COMPTE-RENDU
Ainsi
donc, une fois encore le parcours de la Nouvelle-Zélande
en Coupe du monde s’arrête au niveau des demi-finales.
Comme en 1991 et en 1999. En 1991, c’était l’Australie
qui l’avait éliminée, en 1999 cela avait
été une énorme surprise tellement elle
semblait supérieure à la France. 2003 aura constitué
la synthèse des deux : l’Australie a battu les
favoris All Blacks à la stupéfaction générale
(sauf de ses supporters évidemment). Un point commun
à ses trois rencontres : cela a été chaque
fois net et sans bavure et chaque fois les Blacks n’ont
jamais pu résoudre les problèmes que leur posaient
leurs adversaires.
Cette
fois-ci, les Néo-Zélandais sont tombés
sur une équipe qui les a totalement privés de
ballons du début à la fin du match. Ils ont dû
avoir en tout et pour tout deux ballons d’attaque en première
mi-temps dont un a abouti à l’essai de l’Australien
Mortlock après interception. Le fait qu’ils soient
retombés dans leurs travers en touche (lancers pas droits,
sauteurs lobés ou sautant à contretemps) et dans
la banalité en mêlée n’a pas arrangé
les choses, le manque de réussite de leur buteur MacDonald
non plus. Mais le plus curieux c’est le total manque d’envie
qu’ont montré les All Blacks. Certes sevrés
de ballons, ils n’ont pas eu la possibilité de
s’exprimer comme ils l’auraient voulu mais à
l’instar des Sud-Africains en quart ils ont paru sans
âme, mous et rapidement résignés. Incapables
de la moindre rébellion collectivement, ils se sont «
lancés » en seconde mi-temps dans des actions individuelles
stériles vouées à l’échec
par le manque criant de soutien. Comme en 1999 contre la France
en seconde mi-temps, ils ont semblé complètement
déboussolés et perdus et dans l’incapacité
totale de varier leurs lancements et leur style de jeu. Alors
qu’il aurait fallu comme les Samoans et les Sud-Africains
contre les Anglais lutter dans les regroupements et se montrer
virulents dans les phases après plaquages, ils ont continué
à ne laisser que deux ou trois joueurs dans ces phases
de jeu s’enlevant ainsi tout espoir de récupérer
le moindre ballon face à la remarquable organisation
des Australiens.
Ceux-ci,
étonnamment sûrs d’eux et de leurs forces,
sont quand même incroyables. Qui les auraient crû
capables d’une telle performance dans l’ordre de
la conquête et de la conservation du ballon après
leurs piètres performances de ces dernières semaines
? Voilà une équipe qui a été embrouillée
par les Irlandais devant comme derrière, qui a été
dominée plus de cinquante minutes par le pack écossais
et qui a été incapable de livrer un match plein
jusqu’aux quarts de finale ; et la voilà qui affiche
une sérénité à toute épreuve
et montre un jeu calibré et parfaitement rôdé
en demi. Allez comprendre quelque chose au rugby après
ça. En fait cela dépasse le cadre du rugby et
renvoie à la nature même du joueur australien.
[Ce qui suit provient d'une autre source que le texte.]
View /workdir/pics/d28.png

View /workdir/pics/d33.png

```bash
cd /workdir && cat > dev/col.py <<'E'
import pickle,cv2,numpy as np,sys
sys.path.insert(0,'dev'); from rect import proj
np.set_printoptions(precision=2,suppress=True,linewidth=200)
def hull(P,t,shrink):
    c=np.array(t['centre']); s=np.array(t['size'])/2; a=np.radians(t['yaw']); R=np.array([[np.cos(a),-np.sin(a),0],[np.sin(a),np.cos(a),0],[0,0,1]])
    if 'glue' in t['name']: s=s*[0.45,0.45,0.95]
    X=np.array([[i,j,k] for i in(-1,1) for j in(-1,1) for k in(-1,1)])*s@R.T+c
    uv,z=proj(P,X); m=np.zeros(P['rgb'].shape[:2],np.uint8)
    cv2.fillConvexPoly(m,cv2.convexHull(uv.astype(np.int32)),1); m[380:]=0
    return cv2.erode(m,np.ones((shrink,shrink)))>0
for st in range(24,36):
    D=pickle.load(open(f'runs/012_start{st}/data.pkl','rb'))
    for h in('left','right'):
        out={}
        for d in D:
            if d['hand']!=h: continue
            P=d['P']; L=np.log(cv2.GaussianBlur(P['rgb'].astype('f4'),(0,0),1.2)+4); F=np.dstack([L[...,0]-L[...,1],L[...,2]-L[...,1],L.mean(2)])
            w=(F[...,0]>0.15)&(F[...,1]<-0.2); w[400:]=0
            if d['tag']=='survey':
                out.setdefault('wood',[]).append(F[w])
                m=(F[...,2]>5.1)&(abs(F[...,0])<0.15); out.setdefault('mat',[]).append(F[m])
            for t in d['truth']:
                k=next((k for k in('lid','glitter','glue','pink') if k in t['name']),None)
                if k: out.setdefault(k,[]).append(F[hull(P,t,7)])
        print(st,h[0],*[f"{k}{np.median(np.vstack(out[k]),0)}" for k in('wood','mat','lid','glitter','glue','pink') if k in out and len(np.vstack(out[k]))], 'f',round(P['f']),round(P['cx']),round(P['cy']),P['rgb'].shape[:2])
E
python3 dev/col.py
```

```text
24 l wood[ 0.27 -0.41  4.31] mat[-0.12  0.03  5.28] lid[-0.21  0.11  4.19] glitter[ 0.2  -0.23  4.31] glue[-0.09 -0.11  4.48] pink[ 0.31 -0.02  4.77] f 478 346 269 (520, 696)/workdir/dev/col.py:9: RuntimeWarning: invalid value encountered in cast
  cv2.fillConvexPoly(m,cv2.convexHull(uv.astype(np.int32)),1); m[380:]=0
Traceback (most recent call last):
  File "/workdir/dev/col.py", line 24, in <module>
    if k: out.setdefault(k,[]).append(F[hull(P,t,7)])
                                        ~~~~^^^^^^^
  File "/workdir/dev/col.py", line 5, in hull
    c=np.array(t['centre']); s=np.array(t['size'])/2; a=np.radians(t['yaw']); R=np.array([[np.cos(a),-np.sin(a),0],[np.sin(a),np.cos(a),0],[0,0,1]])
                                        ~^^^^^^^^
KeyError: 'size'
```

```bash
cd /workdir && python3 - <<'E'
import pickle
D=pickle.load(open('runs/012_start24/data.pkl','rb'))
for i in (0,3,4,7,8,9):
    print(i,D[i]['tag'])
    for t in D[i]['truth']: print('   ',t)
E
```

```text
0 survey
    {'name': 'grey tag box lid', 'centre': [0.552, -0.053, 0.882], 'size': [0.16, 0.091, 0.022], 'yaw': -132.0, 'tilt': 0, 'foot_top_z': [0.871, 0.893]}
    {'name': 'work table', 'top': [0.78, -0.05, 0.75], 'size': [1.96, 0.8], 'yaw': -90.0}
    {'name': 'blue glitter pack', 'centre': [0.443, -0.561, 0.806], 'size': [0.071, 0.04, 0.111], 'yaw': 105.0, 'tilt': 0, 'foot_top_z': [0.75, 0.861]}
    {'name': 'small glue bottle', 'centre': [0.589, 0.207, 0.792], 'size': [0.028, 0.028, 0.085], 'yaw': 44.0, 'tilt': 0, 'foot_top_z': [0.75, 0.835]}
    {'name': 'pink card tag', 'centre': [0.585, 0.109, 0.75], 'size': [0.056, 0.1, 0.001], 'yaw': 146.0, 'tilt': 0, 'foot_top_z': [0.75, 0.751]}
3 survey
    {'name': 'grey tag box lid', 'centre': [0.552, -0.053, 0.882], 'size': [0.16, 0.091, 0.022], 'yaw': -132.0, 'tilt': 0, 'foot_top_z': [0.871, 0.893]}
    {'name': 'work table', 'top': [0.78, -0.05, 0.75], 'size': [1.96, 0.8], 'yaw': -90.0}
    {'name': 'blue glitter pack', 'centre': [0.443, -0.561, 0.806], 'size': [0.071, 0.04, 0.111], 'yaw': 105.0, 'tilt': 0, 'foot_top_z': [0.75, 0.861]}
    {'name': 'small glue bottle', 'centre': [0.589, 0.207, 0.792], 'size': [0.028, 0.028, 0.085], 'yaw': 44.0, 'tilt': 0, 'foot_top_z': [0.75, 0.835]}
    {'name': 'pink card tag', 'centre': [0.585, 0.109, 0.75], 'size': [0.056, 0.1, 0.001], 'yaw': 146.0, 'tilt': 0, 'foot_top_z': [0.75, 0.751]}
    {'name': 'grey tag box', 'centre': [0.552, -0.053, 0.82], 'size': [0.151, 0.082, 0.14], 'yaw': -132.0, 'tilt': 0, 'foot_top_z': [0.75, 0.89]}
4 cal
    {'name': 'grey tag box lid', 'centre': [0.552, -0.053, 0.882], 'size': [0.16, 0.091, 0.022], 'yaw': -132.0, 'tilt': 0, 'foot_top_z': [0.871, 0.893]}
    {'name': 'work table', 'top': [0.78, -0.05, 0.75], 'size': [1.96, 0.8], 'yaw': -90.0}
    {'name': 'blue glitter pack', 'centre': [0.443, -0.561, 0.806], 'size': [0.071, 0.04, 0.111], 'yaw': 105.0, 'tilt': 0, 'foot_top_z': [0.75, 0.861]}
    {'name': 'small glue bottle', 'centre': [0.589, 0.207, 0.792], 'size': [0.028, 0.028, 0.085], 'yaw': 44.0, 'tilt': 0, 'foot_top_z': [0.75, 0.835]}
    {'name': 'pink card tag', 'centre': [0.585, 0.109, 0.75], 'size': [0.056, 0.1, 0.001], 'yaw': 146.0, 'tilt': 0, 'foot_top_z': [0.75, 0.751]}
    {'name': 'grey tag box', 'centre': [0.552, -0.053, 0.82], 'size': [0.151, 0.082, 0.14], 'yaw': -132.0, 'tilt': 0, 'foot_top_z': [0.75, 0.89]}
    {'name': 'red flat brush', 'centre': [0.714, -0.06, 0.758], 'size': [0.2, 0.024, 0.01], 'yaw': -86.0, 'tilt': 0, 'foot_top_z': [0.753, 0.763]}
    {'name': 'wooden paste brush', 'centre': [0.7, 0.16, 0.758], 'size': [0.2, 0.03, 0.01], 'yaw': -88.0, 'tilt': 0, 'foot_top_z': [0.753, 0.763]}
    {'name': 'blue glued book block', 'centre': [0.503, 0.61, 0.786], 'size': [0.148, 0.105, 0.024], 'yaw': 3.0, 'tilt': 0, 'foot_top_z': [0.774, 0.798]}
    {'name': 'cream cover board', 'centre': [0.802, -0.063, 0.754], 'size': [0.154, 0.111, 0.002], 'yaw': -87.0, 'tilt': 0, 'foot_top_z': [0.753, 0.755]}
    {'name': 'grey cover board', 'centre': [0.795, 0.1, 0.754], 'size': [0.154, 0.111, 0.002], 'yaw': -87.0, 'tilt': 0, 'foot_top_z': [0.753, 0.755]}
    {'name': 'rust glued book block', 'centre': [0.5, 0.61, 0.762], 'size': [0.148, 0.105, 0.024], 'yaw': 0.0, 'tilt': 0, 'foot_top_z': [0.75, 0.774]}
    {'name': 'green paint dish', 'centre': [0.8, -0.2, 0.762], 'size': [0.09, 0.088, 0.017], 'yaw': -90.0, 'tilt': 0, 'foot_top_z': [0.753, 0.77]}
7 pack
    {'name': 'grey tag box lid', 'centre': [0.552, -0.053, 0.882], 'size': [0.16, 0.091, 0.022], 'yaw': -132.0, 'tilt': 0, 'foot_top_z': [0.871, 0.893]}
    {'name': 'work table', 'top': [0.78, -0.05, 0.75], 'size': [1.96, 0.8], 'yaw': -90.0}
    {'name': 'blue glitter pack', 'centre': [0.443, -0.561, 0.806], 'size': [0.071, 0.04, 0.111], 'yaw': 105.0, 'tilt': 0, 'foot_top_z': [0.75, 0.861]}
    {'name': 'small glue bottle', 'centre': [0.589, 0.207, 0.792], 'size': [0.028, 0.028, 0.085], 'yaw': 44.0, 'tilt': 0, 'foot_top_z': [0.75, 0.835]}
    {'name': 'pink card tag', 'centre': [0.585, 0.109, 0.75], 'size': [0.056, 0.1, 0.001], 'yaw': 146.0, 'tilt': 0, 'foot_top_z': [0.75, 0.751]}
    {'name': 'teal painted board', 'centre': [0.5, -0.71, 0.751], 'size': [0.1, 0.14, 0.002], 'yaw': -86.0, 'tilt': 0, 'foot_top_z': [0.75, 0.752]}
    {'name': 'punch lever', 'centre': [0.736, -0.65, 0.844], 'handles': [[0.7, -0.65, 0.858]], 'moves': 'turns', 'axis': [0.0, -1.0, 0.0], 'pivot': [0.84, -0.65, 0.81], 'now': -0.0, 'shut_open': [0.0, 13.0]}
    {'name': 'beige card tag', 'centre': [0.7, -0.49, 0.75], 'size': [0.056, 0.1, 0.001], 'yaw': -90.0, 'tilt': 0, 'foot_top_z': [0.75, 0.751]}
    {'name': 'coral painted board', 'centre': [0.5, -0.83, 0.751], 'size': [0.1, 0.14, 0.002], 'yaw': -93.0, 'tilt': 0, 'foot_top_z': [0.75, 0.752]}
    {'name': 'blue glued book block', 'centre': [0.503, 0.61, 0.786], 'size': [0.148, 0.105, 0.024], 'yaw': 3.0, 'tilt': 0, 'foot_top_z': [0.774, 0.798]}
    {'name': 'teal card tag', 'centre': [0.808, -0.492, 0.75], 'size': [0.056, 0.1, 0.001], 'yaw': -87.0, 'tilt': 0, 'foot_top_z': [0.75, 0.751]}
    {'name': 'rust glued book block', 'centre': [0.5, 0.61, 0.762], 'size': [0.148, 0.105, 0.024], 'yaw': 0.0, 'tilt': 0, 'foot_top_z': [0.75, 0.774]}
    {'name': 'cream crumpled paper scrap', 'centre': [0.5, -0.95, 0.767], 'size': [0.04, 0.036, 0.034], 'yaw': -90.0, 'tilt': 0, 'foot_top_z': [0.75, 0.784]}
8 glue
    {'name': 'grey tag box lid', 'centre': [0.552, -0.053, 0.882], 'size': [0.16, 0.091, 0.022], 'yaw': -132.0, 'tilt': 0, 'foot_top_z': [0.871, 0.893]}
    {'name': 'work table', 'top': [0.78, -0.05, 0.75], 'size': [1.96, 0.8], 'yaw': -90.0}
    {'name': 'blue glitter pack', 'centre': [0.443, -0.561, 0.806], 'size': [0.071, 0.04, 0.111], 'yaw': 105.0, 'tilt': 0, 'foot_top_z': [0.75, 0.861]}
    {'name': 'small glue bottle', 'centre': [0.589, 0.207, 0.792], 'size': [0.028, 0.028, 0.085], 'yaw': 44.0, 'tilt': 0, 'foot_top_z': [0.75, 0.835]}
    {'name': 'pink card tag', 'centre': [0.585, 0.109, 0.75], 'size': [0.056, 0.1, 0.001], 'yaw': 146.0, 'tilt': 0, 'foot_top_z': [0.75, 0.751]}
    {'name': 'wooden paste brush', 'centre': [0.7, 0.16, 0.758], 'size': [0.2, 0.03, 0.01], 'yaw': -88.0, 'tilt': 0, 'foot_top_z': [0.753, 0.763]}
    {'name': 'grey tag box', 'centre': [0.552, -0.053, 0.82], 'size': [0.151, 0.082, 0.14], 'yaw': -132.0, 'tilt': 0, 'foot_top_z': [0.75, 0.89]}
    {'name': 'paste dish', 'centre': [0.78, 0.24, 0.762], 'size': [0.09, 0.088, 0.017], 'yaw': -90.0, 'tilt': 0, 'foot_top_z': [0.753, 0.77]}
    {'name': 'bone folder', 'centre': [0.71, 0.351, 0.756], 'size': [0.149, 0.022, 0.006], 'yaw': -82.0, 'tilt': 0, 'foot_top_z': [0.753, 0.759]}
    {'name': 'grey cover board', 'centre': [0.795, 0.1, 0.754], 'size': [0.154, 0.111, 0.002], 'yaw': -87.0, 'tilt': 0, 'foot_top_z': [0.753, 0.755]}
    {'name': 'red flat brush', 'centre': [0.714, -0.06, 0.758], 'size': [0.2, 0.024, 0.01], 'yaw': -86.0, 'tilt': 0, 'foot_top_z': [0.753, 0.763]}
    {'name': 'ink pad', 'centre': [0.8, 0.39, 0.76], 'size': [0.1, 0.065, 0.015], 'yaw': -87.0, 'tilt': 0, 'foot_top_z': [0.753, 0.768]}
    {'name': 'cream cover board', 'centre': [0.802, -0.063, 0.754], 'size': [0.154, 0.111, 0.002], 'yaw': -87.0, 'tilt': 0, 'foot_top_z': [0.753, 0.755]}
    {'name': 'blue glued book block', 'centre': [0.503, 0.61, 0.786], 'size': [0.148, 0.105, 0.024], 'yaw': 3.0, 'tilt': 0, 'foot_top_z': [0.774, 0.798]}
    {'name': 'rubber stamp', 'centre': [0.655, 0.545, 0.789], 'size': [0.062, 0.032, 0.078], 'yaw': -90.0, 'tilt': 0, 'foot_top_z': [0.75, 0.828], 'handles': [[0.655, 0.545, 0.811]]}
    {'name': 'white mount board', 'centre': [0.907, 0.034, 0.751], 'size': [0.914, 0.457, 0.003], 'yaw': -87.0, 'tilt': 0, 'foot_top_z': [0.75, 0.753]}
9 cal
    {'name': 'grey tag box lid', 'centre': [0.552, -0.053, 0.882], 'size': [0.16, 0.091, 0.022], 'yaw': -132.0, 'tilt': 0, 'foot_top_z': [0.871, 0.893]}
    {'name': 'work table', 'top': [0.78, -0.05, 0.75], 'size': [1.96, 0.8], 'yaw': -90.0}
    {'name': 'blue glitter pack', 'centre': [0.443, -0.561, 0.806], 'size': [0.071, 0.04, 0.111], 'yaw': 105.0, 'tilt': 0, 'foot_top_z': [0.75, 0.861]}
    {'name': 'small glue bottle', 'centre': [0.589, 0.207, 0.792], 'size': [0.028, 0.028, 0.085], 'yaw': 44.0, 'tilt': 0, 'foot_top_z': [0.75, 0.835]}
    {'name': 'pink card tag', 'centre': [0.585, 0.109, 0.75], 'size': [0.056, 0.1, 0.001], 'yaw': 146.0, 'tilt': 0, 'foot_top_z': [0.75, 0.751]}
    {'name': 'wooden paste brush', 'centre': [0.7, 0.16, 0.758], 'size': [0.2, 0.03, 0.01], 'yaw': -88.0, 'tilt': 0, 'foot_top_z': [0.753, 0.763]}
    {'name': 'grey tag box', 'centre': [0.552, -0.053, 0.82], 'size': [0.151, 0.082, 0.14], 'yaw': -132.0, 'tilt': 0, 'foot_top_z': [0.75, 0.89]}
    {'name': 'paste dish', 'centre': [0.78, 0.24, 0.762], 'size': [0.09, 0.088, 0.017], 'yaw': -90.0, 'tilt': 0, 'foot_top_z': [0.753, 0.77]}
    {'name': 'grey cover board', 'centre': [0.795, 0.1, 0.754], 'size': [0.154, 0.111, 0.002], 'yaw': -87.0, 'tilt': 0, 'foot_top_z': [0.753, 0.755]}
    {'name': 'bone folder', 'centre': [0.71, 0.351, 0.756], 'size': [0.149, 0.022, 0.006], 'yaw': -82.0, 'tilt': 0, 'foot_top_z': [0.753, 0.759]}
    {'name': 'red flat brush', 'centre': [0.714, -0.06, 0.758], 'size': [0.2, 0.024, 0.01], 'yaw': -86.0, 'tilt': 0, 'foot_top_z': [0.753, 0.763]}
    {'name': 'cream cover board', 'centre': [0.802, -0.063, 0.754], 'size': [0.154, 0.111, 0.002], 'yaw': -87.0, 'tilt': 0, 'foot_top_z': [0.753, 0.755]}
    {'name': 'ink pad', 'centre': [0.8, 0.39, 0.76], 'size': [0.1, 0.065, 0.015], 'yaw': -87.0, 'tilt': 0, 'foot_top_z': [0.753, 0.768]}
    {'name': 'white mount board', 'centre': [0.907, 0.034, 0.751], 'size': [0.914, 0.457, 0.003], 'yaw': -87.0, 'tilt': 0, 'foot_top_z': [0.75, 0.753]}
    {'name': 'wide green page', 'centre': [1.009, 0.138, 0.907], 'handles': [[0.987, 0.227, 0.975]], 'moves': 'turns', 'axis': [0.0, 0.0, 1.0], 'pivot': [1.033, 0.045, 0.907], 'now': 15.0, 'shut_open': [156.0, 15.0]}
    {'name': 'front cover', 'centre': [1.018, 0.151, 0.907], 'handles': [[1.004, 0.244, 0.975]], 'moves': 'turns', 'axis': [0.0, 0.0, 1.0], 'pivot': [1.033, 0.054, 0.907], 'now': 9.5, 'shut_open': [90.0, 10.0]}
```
Celui-ci est issu du pays certainement le plus sportif au monde.
Tout le monde ou presque en Australie pratique un sport et il
n’est pas rare que le joueur de rugby cumule les activités
sportives. Cette pratique intégrée au quotidien
fait du rugbyman australien un vrai compétiteur, bien
éloigné de l’aspect ludique du sport, habitué
à la compétition, fait pour elle et l’appréciant.
Un tournoi à élimination directe comme la Coupe
du monde convient parfaitement au Wallaby. Il baigne depuis
son enfance dans cette formule où pour exister il faut
gagner. Après ça il ne faut pas s’étonner
qu’il ait su rebondir malgré les tâtonnements
des derniers mois ou la pluie de critiques qui s’est abattue
sur lui. Il ne faut pas s’étonner non plus que
malgré la volonté initiale de leur entraîneur
Eddie Jones de mettre en place un jeu tourné vers l’attaque,
les Australiens soient retournés à ce jeu qui
fit leur succès en Coupe du monde 99. Possession, conservation,
défense de fer. Un jeu pensé et mis en place pour
gagner, vaguement inspiré du XIII. On a le ballon, on
percute, on nettoie ; deux passes, on percute, on nettoie ainsi
de suite pendant de longues minutes en attendant la faute adverse
qui permettra la tentative de pénalité ou de prendre
le trou. C’est certes emmerdant au possible pour le spectateur
mais c’est sacrément efficace. Si les Australiens
affichent ce niveau de maîtrise le week-end prochain,
on souhaite bien du courage à l’autre finaliste.